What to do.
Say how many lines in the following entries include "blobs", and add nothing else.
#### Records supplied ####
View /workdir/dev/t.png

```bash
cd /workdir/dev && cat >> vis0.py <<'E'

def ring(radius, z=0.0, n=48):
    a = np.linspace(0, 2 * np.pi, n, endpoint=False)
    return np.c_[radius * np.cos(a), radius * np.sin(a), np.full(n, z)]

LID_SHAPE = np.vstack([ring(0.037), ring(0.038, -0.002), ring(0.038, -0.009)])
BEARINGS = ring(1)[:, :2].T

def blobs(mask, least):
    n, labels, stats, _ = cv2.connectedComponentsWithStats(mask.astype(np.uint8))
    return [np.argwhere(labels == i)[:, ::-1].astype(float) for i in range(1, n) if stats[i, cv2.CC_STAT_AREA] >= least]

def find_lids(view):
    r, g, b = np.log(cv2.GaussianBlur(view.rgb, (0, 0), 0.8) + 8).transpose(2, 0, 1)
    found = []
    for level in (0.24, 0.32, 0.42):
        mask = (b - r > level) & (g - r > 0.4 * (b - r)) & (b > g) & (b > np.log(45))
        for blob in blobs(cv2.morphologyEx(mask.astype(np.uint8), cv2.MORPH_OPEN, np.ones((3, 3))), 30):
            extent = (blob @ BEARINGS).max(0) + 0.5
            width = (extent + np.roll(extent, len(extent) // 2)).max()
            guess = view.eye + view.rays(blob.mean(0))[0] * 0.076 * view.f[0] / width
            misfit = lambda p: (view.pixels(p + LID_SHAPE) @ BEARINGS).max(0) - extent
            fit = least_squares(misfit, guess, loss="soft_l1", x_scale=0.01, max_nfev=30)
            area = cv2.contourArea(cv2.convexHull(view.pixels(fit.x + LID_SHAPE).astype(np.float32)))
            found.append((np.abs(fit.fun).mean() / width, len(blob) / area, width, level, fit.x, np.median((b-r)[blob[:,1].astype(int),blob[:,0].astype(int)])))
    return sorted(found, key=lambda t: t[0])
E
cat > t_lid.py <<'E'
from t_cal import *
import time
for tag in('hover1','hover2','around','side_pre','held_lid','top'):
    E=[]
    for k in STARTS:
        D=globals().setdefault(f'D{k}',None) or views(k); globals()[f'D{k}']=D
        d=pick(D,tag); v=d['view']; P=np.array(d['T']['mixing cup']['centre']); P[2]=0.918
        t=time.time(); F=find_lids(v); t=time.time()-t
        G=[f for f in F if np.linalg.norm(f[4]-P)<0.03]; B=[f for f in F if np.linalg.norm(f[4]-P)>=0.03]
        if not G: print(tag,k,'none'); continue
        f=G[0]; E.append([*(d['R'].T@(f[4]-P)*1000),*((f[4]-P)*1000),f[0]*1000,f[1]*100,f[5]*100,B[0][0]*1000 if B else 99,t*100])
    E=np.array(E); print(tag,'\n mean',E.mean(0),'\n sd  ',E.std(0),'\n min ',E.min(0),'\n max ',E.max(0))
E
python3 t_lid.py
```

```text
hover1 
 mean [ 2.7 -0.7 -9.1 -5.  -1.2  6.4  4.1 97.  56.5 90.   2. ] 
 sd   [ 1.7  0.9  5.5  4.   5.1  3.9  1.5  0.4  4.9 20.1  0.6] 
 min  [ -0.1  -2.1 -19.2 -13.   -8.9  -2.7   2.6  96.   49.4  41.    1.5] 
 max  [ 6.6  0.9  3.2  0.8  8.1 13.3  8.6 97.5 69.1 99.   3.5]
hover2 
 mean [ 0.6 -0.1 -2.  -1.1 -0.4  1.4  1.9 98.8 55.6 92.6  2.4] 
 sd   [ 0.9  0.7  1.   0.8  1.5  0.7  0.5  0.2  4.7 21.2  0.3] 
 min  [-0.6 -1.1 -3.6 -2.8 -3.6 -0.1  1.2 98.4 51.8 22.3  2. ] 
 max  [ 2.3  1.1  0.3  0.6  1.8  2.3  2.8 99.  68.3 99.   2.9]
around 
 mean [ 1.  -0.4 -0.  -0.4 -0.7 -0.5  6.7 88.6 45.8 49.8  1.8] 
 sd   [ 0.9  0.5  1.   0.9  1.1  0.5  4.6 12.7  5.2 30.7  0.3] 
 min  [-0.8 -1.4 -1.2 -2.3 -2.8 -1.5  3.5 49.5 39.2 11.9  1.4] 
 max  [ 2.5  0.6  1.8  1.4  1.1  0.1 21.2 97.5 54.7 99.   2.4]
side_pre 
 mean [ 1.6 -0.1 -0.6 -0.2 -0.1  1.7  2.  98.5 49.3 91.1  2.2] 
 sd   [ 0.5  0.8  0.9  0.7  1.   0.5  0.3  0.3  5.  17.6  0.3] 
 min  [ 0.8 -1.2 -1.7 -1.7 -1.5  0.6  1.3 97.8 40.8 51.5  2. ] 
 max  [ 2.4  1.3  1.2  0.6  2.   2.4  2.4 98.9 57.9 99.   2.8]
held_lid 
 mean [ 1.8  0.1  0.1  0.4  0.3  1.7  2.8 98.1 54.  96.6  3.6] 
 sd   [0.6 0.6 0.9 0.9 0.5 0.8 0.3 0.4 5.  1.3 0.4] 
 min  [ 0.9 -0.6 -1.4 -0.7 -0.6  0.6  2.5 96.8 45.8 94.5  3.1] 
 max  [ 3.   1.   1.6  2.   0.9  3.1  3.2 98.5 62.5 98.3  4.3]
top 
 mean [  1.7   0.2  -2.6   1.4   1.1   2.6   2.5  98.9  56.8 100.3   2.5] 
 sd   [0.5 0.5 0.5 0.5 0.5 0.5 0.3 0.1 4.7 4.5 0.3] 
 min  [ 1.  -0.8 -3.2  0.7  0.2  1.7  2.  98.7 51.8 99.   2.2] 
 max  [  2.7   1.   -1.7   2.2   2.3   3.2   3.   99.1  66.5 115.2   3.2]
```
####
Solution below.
2